Variance over multiple bets
When a player places n independent bets of equal size, the standard deviation of the average result per bet decreases by a factor of √n:
σₙ = σ / √n
This is the mechanism by which the law of large numbers operates. As n increases, the average result per bet converges toward the expected value. Using the example above:
After 1 bet: σ₁ ≈ 1.244
After 100 bets: σ₁₀₀ ≈ 1.244 / √100 = .1244
After 10,000 bets: σ₁₀₀₀₀ ≈ 1.244 / √10000 = .01244
After 10,000 bets, the standard deviation of the average result per bet is just .01244, meaning the average will almost certainly be very close to the expected value of .125. But after only 100 bets, the standard deviation is still .1244 — comparable in magnitude to the expected value itself — which means the player might easily be in the negative despite having placed bets with positive expected value.
Confidence intervals
A confidence interval provides a range within which the actual result is expected to fall with a specified probability. For a normal distribution, approximately 68% of outcomes fall within one standard deviation of the mean, 95% within two standard deviations, and 99.7% within three.
For a player who has placed 100 bets of ¤10 each, with an expected value of 12.5% per bet and a standard deviation per bet of 1.244:
Total expected profit: 100 · ¤10 · .125 = ¤125
Standard deviation of total profit: √100 · ¤10 · 1.244 = ¤124.4
The 95% confidence interval for the total profit after 100 bets is approximately:
¤125 ± 2 · ¤124.4 = ¤125 ± ¤248.8
This means that after 100 bets, the player's total profit is expected to be between −¤123.80 and +¤373.80, with 95% confidence. The fact that the lower bound is negative — despite every bet having positive expected value — demonstrates the practical reality of variance: 100 bets is not enough to guarantee a positive result.
After 1000 bets of ¤10 each:
Total expected profit: ¤1250
Standard deviation of total profit: √1000 · ¤10 · 1.244 ≈ ¤393.4
95% interval: ¤1250 ± ¤786.8 → from ¤463.20 to ¤2036.80
Now the lower bound is positive.
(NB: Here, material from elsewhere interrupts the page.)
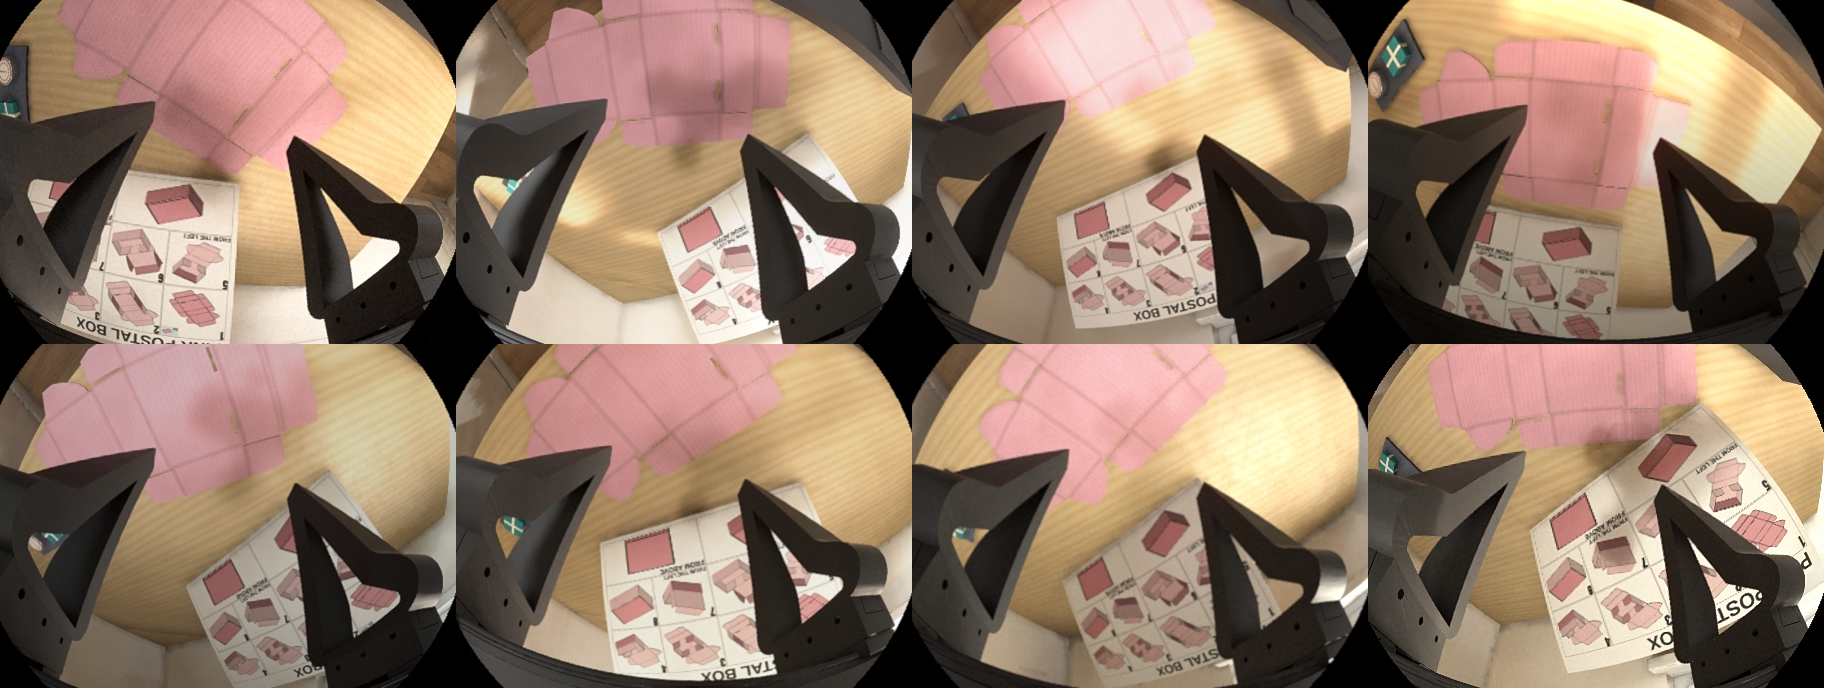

After 1000 bets with this expected value, the player can be 95% confident of being in profit.
Variance and odds level
The level of variance is directly related to the decimal odd. Higher odds produce higher variance. A bet at a decimal odd of 10.00 has a much larger standard deviation per bet than a bet at 1.50, even if both have the same expected value as a percentage of the wager.
This means that a player who primarily bets on options with high odds (low probability events) will experience much larger swings in his bankroll than a player who bets on options with low odds (high probability events), even if both have the same long-term expected value per bet. The first player will need a much larger number of bets before his results converge to the expected value.
Practical implications
Variance is not an obstacle to be eliminated — it is an inherent property of any probabilistic activity. The player cannot control variance; he can only manage his exposure to it through proper bankroll management and staking strategies.
A player who understands variance will not abandon a sound strategy after a losing streak, nor will he develop overconfidence after a winning streak. He will evaluate his strategy based on whether his bets consistently have positive expected value, not on whether any particular sequence of bets happened to produce a profit or a loss.